Seeking evidence about such a possibility, I took a look at the IMDb bio for producer/writer/co-star Ken Del Vecchio, which largely reads like a press release or something to attract investors, about how his films have all earned “substantial critically acclaim” (current IMDb score just for this one - 3.1/10), secured distribution through major companies like Anchor Bay (who released Stan Helsing), and (the only truly admirable part) shot on 35mm, and it repeatedly mentions that the films all include Academy Award or Emmy winners or nominees (which is why they stuck Durning into the movie as a nothing character, I guess, as he’s the only one in the cast that qualifies). Del Vecchio’s biographer also dubs him a Renaissance man and also pointed out that he has a genius IQ, which doesn’t quite come across during scenes like the one where Paré repeatedly hits a guy in the head with a book. But most of the bio is about how he’s apparently a pretty successful lawyer, so maybe he should stick to that.

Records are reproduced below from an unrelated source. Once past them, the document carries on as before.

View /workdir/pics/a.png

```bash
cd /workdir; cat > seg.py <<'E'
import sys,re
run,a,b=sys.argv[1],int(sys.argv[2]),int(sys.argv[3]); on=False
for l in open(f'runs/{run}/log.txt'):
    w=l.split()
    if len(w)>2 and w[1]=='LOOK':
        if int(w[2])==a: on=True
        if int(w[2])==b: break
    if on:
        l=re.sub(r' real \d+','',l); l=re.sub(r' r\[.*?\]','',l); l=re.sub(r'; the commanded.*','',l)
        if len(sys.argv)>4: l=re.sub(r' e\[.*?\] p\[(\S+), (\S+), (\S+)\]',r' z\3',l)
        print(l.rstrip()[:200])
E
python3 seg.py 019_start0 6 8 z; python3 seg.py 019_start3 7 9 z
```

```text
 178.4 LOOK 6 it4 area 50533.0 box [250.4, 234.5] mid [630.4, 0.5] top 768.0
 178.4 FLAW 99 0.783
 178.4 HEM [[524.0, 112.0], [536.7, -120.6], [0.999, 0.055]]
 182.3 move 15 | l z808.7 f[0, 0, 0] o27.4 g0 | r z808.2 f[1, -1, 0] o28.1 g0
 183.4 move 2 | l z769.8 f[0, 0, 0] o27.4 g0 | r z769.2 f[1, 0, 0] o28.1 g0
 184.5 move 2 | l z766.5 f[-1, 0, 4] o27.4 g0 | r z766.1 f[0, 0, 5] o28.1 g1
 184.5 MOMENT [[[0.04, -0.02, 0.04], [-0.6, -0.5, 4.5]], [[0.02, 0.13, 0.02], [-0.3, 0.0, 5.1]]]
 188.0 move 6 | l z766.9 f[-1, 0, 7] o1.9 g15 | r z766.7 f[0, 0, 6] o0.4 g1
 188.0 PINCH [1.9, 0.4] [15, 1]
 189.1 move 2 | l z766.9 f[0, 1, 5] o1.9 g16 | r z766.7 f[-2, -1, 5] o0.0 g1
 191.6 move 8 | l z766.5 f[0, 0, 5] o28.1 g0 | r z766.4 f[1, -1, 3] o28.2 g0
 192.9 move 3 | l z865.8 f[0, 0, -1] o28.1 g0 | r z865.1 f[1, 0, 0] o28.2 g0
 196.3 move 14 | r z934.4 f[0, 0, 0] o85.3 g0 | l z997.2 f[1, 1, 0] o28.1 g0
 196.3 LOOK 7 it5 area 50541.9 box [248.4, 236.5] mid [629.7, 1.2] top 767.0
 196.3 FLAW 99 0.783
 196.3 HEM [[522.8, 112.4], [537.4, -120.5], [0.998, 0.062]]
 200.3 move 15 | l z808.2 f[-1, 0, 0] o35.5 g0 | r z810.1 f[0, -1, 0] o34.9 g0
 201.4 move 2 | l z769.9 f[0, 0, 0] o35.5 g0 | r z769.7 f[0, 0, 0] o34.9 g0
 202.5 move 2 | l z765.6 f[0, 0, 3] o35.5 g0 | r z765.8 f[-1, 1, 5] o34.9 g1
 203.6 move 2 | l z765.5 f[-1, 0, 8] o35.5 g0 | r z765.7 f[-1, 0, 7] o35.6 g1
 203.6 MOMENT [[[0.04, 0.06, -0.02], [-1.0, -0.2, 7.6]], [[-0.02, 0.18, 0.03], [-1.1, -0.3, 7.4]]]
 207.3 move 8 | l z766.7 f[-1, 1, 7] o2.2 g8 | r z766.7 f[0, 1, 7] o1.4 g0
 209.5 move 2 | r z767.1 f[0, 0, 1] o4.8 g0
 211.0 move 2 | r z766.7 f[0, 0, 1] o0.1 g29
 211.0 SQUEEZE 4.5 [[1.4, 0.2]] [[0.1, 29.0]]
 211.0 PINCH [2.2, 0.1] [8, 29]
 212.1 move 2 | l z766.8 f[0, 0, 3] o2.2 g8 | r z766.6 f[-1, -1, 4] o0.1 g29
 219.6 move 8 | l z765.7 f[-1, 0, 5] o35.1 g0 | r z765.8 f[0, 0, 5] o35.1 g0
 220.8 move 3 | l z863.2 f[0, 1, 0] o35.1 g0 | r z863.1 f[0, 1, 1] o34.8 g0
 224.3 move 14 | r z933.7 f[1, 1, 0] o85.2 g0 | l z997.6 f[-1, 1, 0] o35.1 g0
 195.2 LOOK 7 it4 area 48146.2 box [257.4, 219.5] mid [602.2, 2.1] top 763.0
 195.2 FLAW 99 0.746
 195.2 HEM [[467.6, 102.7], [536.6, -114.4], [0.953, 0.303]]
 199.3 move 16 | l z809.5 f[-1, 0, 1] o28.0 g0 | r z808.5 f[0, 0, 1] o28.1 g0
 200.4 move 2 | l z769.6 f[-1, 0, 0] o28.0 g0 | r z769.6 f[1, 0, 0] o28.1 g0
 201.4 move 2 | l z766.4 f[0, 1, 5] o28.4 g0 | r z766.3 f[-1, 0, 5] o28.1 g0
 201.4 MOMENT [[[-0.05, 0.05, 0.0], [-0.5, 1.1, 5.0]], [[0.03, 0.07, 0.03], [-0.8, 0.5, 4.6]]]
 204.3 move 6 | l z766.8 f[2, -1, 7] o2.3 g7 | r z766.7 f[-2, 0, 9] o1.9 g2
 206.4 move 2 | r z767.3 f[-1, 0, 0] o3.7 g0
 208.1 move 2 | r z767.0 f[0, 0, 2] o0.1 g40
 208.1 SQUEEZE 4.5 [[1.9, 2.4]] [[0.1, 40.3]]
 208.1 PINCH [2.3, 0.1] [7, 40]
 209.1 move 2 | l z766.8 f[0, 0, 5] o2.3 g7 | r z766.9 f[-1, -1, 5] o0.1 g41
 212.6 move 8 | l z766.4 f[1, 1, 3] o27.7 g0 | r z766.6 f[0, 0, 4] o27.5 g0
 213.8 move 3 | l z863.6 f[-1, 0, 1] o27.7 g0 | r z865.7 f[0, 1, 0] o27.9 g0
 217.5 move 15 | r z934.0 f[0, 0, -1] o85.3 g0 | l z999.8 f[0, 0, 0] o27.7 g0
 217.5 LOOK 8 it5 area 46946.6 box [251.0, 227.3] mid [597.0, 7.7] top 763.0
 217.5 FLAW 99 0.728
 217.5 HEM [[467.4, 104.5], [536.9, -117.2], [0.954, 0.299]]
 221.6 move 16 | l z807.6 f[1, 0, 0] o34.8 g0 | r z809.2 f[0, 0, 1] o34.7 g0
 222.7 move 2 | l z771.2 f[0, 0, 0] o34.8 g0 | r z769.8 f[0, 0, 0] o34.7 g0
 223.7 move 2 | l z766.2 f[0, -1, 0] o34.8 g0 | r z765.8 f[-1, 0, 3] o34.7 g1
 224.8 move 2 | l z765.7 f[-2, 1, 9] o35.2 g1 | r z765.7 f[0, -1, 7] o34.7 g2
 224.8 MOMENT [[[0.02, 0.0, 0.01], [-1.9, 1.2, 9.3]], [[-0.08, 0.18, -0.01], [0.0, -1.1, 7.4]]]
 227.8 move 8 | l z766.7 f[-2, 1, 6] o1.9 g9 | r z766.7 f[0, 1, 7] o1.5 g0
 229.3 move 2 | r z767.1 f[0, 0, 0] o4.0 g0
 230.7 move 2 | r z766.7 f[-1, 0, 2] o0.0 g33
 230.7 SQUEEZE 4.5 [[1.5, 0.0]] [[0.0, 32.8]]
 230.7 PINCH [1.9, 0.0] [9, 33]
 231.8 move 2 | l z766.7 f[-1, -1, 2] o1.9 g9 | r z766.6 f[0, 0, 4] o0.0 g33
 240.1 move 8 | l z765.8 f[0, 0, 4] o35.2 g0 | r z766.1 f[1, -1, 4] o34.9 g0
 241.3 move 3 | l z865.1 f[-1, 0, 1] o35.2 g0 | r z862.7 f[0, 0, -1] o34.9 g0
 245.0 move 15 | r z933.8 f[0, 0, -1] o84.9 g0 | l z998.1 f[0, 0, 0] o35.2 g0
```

And none of the killers are kinky! Everyone in this movie is a sex addict (and true to form, they make even a brief lesbian tryst boring), and it seems there are more killers than victims anyway, so nothing sticks out as being particularly unusual.
Fuck this movie. Waste of a good title. Its only purpose is to make Paré’s collaborations with Albert Pyun look like good career choices in comparison. I’ve walked out of better movies than this.
What say you?
If you want to make the week at least a little more entertaining rent "Girls Nite Out". PArt of the Slasher Collection on Netflix.
ReplyDeletei almost watched this one tonight on the netflix instant view thingy. Glad i didn't.
ReplyDeleteUnfortunely, I wasted an hour and a half of my life trying to follow this titanic of a movie. And, at the end, almost thought I had it, only to left at the final scene wondering, wtf happened!